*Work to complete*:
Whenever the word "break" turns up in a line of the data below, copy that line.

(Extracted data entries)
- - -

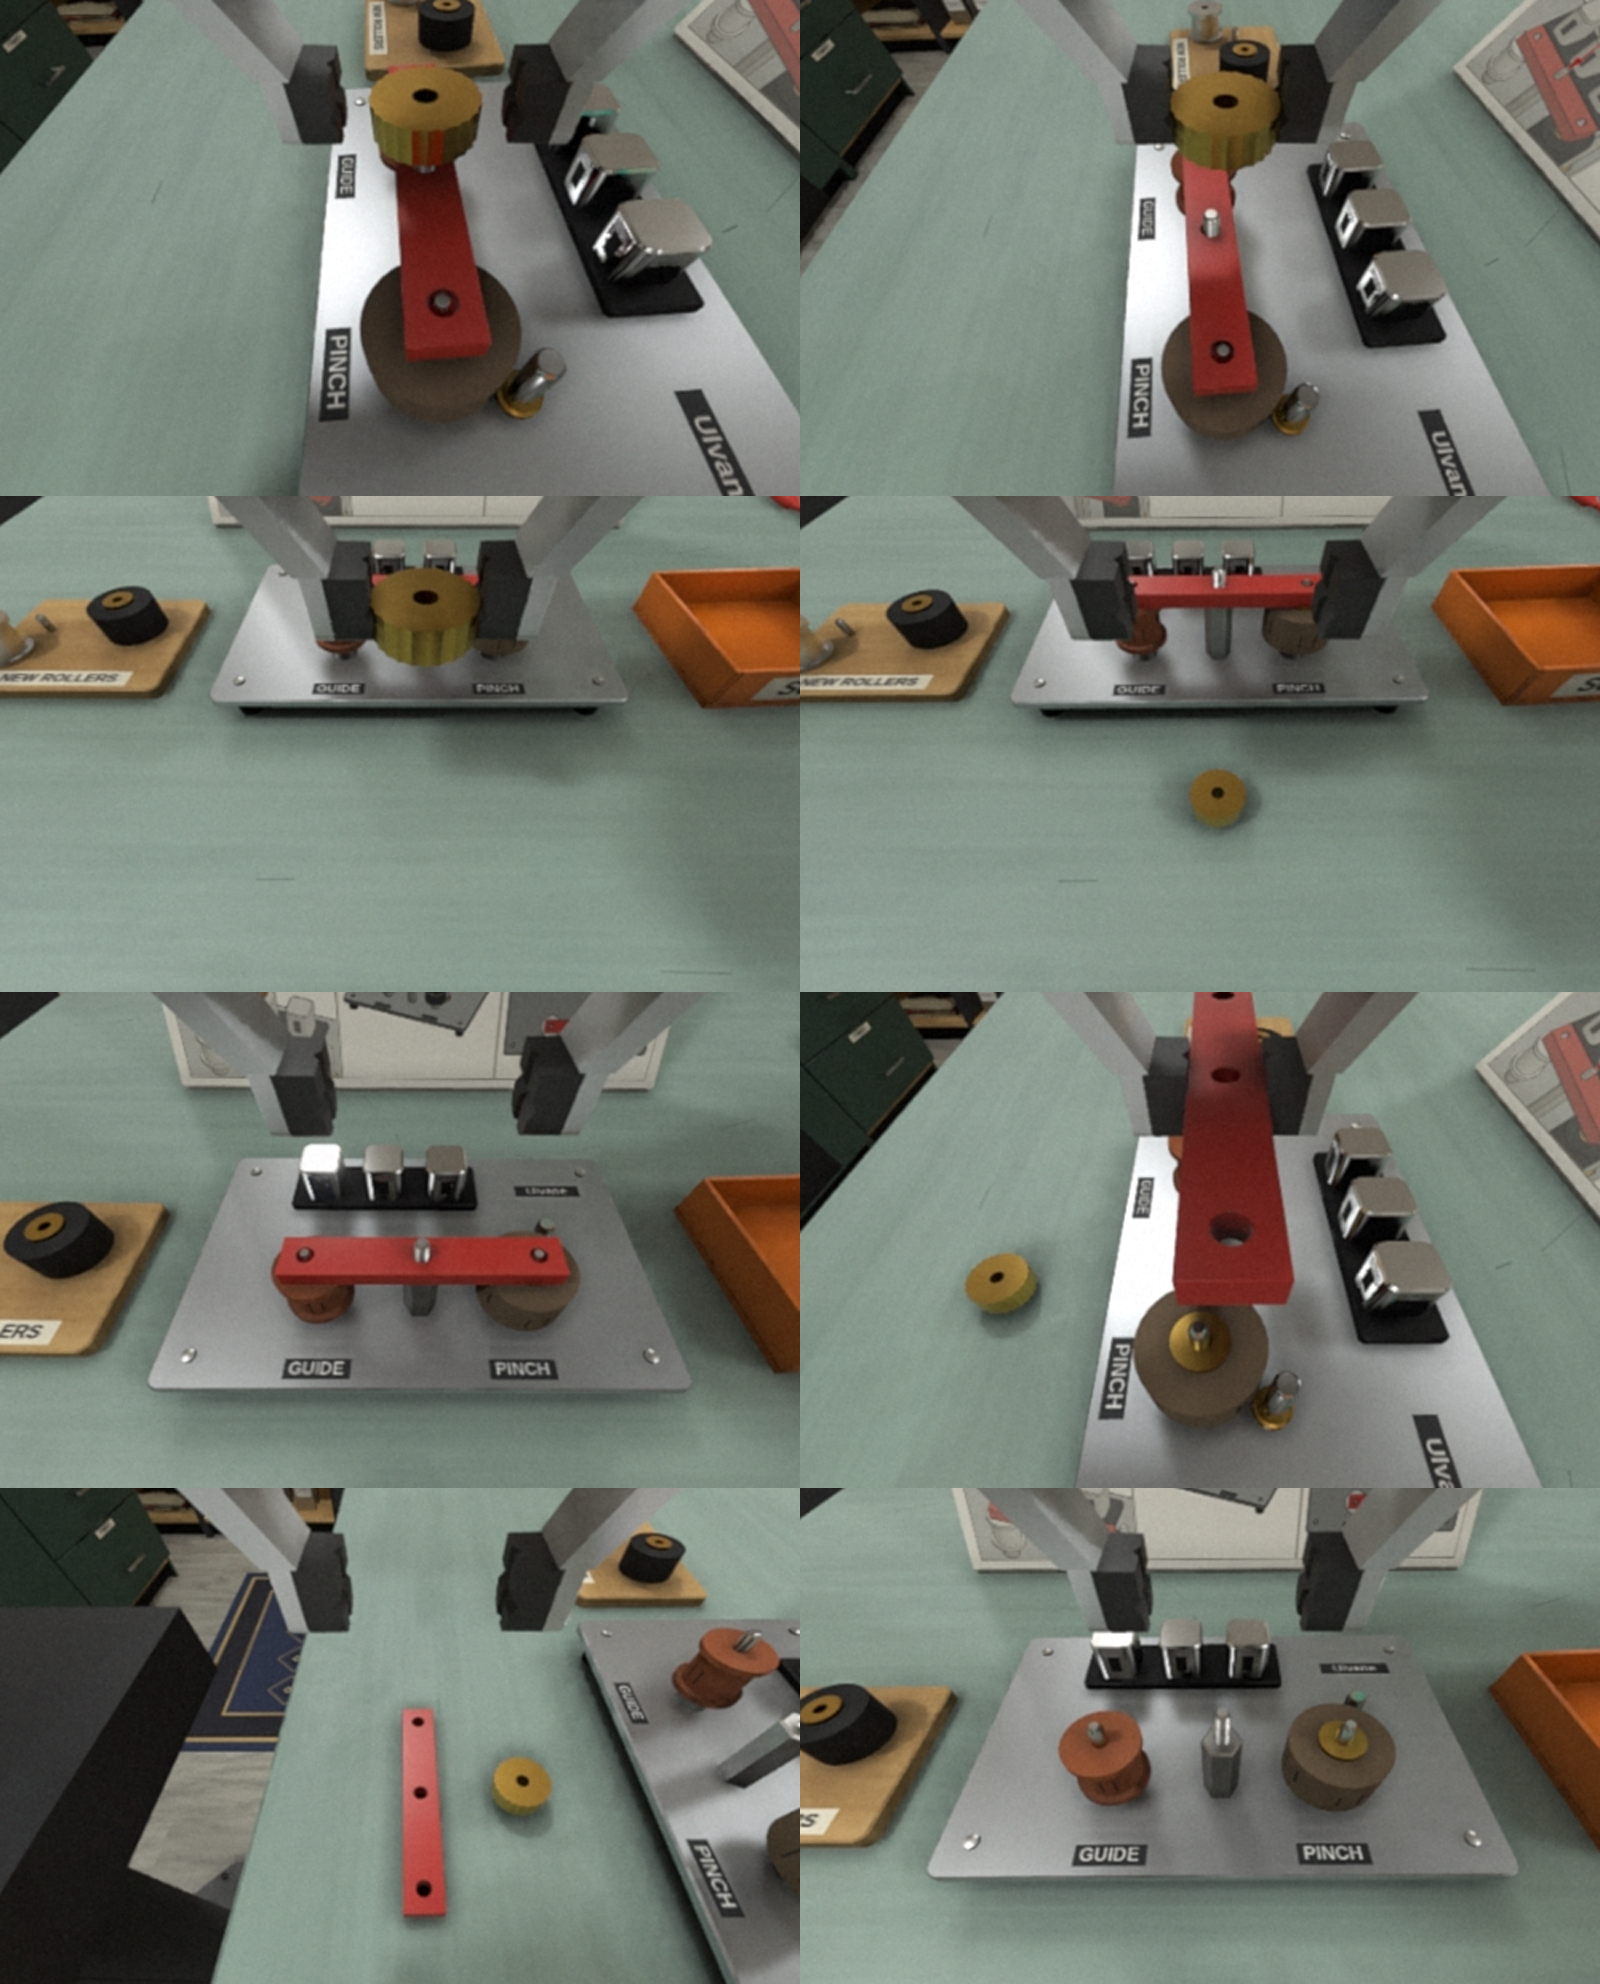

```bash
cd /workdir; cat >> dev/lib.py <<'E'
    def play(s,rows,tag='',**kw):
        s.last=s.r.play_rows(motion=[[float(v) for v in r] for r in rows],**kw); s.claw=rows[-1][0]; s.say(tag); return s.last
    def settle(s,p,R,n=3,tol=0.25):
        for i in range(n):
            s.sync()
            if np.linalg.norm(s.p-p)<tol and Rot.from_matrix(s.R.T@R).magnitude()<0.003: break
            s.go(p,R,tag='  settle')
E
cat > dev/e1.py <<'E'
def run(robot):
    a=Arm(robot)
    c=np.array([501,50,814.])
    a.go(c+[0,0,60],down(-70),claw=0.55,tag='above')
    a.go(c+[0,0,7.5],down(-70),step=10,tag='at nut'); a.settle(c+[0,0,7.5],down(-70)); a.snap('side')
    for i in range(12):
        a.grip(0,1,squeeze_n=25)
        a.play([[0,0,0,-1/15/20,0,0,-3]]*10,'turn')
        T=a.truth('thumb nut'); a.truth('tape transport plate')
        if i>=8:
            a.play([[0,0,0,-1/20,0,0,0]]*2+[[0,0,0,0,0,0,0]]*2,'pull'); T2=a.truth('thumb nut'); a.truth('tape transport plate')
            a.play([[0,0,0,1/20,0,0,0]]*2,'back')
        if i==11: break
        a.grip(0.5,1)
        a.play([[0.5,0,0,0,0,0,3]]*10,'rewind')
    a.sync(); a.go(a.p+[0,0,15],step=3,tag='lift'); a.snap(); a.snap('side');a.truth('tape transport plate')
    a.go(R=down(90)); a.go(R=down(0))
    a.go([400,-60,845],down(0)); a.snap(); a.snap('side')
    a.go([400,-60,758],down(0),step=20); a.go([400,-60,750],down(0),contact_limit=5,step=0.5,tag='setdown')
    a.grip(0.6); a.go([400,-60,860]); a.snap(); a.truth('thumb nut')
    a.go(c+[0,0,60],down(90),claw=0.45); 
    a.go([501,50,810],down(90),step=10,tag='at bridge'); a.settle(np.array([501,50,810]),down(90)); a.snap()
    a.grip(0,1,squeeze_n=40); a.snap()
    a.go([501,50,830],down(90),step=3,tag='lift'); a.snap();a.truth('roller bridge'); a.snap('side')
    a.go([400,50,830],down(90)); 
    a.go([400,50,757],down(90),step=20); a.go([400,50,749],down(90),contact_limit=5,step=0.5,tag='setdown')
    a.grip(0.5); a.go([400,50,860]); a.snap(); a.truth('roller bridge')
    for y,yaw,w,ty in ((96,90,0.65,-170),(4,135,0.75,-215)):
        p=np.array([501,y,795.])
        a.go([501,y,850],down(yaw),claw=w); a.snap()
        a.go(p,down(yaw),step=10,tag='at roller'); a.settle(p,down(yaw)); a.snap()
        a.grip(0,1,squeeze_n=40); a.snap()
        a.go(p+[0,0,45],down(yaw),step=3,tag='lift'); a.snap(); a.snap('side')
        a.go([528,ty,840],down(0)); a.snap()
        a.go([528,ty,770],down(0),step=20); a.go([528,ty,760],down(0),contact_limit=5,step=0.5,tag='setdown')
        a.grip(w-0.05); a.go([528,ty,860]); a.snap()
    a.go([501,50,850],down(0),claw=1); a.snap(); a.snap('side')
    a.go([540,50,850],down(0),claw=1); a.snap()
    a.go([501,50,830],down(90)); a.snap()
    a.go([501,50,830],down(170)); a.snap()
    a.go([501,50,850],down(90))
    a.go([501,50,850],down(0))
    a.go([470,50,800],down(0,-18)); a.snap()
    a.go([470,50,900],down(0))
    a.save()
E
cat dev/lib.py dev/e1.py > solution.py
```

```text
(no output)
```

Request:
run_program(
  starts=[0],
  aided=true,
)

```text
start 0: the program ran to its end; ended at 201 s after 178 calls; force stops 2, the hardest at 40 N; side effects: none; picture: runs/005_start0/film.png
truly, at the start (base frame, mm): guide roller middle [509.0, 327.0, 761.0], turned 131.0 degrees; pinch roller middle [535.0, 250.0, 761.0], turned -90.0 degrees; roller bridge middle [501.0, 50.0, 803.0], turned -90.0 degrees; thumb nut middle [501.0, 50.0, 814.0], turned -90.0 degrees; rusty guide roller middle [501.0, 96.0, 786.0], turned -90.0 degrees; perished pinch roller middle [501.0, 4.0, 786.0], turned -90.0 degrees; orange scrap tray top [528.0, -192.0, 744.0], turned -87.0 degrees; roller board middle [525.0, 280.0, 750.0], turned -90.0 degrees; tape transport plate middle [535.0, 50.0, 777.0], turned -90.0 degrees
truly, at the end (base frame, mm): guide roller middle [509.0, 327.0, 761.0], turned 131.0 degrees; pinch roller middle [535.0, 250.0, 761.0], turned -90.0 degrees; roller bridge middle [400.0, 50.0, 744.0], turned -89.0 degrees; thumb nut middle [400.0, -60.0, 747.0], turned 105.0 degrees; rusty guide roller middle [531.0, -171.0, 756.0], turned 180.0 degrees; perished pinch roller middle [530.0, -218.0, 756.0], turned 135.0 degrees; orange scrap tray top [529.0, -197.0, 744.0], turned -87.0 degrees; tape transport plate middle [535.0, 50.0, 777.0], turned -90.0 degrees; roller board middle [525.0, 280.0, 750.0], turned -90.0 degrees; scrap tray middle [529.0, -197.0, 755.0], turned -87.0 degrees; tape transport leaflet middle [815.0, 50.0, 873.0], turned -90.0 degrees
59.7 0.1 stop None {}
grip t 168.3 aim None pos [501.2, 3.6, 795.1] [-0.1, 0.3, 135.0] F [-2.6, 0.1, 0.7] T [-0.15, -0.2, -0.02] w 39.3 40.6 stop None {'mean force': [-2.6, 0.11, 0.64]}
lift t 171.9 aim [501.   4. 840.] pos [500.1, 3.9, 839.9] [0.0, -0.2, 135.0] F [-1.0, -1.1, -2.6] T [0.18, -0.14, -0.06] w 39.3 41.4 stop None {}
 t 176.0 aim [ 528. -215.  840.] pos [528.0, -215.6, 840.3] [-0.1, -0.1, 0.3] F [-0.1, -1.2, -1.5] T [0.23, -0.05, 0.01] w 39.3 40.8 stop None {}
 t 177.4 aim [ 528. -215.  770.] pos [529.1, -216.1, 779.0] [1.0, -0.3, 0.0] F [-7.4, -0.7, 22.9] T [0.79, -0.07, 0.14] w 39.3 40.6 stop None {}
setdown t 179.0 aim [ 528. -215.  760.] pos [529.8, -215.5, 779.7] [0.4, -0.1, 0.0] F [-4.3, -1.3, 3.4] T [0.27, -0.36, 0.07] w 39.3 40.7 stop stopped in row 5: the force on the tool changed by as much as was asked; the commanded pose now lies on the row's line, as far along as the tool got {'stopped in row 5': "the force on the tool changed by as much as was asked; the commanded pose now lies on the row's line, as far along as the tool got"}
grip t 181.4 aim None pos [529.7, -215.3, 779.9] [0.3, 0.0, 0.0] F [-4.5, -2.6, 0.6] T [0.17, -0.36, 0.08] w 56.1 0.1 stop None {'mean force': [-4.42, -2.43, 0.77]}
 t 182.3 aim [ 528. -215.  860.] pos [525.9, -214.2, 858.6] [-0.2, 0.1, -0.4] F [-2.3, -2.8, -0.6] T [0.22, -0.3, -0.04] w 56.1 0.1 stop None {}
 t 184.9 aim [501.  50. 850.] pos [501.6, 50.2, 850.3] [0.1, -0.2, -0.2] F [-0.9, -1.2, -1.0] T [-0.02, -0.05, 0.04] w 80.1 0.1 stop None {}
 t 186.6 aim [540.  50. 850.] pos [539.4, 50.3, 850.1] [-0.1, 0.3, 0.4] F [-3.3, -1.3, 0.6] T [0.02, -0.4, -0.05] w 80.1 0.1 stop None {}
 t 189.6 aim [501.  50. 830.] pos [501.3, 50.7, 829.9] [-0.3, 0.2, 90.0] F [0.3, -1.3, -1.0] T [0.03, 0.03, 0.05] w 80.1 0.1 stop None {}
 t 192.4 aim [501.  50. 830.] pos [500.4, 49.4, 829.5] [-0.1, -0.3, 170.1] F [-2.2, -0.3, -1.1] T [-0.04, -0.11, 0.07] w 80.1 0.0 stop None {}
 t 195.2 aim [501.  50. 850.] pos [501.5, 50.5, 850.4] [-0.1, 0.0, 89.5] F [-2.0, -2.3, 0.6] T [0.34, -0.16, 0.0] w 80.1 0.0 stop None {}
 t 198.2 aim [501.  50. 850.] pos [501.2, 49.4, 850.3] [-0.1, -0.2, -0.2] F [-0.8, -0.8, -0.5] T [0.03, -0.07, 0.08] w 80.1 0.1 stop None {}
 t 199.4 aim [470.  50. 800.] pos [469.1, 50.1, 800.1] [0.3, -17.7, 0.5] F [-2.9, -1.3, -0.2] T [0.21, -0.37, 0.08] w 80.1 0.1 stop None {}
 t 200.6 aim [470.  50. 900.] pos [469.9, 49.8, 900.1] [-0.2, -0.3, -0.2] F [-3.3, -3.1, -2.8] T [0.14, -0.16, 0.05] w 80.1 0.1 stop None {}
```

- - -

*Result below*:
            if np.linalg.norm(s.p-p)<tol and Rot.from_matrix(s.R.T@R).magnitude()<0.003: break
        if i==11: break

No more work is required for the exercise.